Once I retire, I’ll have:
-
Required Minimum Distributions (RMDs)
-
Social Security income
-
Possibly rental income
-
No big deductions
And all that income stacks on top of each other, pushing me into a higher tax bracket. Suddenly, that “tax-deferred” account becomes a tax time bomb.
So I asked myself a simple question:
What if I could pre-pay taxes at a lower rate today… and never owe taxes again on that money?
That’s when I started looking into Roth conversions.
The Math My CPA Didn’t Expect
Here’s what I brought to our meeting:
Current taxable income: $65,000
Available space in 24% tax bracket: ~$80,000
IRA balance: $450,000
Conversion plan: Move ~$70K/year from IRA → Roth IRA over 5 years
His immediate reaction?
“You want to give the IRS over $16,000 this year… for fun?”
I didn’t argue. I just asked him to run a side-by-side projection:
Scenario A – Do nothing
-
RMDs at age 73 = ~$43,000/year
-
Taxable Social Security + RMDs push me into a higher bracket
-
Total lifetime taxes (projected): ~$290,000
Scenario B – Roth conversion strategy now
-
Pay ~$17K/year in conversion taxes (total ~$85K)
-
Shrink RMDs to almost zero
-
Tax-free growth + no RMD headaches
-
Total lifetime taxes (projected): ~$180,000
He stared at the spreadsheet. Looked up.
“Okay… wow.”
What He Missed (And Most People Do Too)
This isn’t about being clever. It’s about seeing the whole board.
Most people only focus on their taxes this year.
They never ask: “What’s my tax burden over the next 30 years?”

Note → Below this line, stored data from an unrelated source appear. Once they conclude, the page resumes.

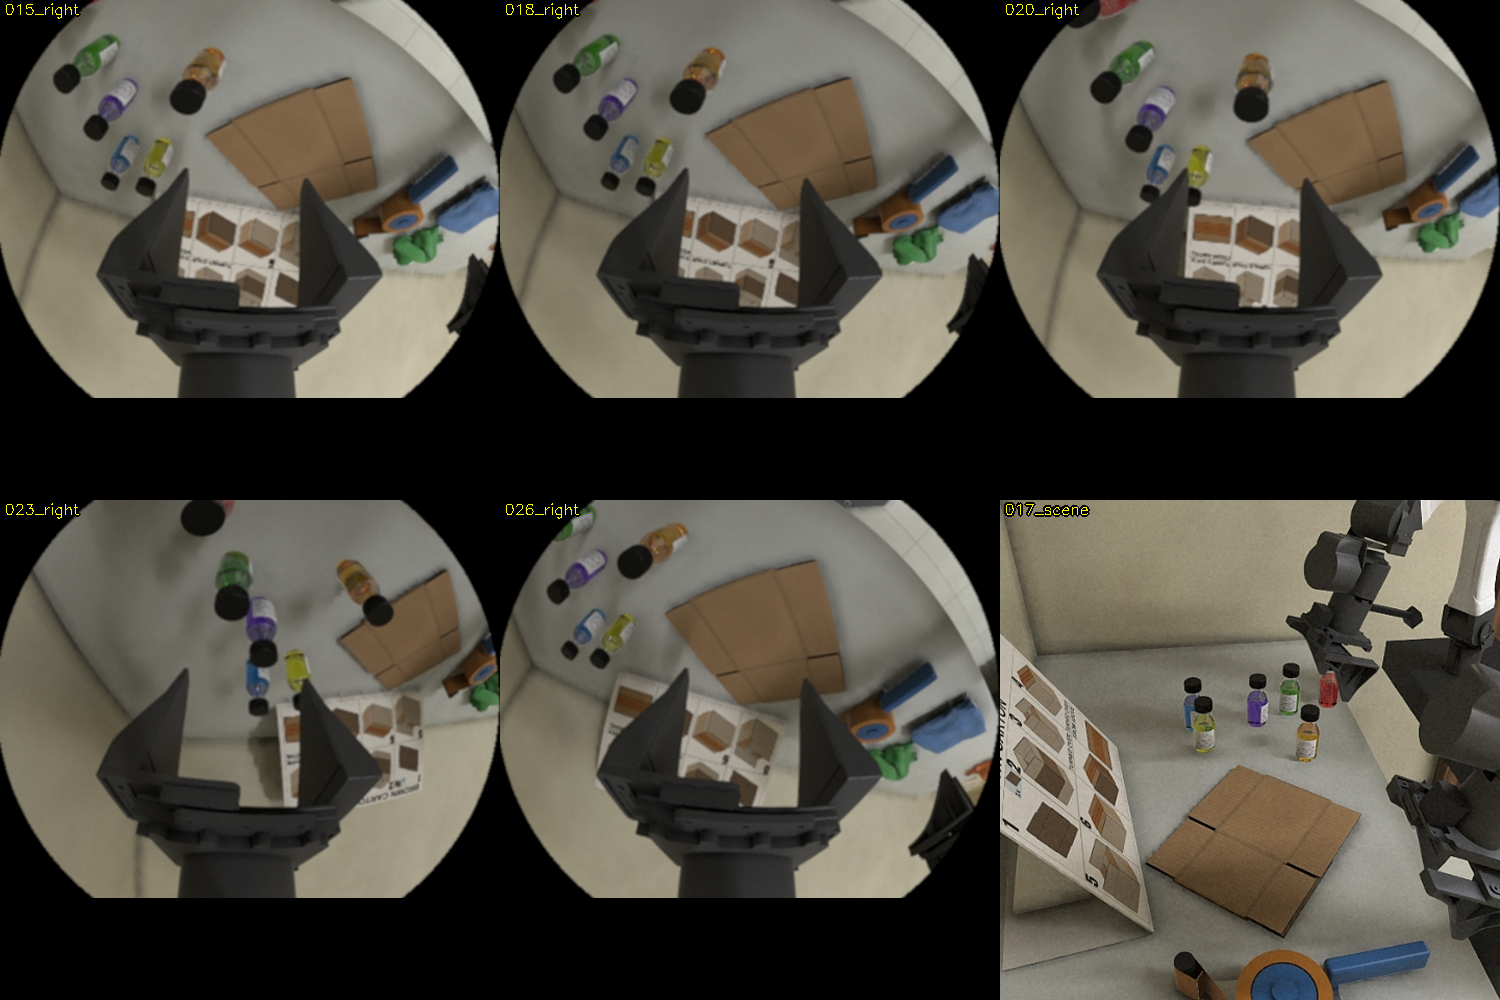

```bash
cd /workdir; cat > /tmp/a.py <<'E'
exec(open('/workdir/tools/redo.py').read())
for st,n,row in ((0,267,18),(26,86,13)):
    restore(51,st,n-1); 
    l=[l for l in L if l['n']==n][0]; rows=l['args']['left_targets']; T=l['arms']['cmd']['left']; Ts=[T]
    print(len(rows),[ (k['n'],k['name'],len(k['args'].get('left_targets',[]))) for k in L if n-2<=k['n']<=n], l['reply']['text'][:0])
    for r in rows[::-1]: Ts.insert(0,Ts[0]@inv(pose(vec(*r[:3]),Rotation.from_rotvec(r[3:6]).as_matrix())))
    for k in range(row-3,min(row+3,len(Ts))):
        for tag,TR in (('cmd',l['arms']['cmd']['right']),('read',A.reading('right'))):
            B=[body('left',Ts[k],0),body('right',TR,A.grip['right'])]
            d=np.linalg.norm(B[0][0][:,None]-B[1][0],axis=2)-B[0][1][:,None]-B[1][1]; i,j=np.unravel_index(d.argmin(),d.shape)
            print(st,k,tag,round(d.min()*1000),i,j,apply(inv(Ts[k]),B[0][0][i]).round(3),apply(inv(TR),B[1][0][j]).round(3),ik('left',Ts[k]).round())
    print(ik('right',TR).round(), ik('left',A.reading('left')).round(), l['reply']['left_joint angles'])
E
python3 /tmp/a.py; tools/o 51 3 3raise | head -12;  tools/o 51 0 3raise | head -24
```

Here’s what the Roth conversion gave me:
✅ Tax-free growth for life
✅ No RMDs
✅ More control over my retirement income
✅ Lower taxes on Social Security
✅ Zero taxes for heirs (if I don’t spend it)
In short, I’m buying optionality.
And yes, that comes with a tax bill up front. But it’s a bill I want to pay—on my terms.
The “Ah-Ha” Moment
The real kicker for my CPA was the flexibility it gave me.
When you have all your money in traditional accounts, the government controls the timing.
They force withdrawals.
They set the rules.
They change the rules (and probably will again).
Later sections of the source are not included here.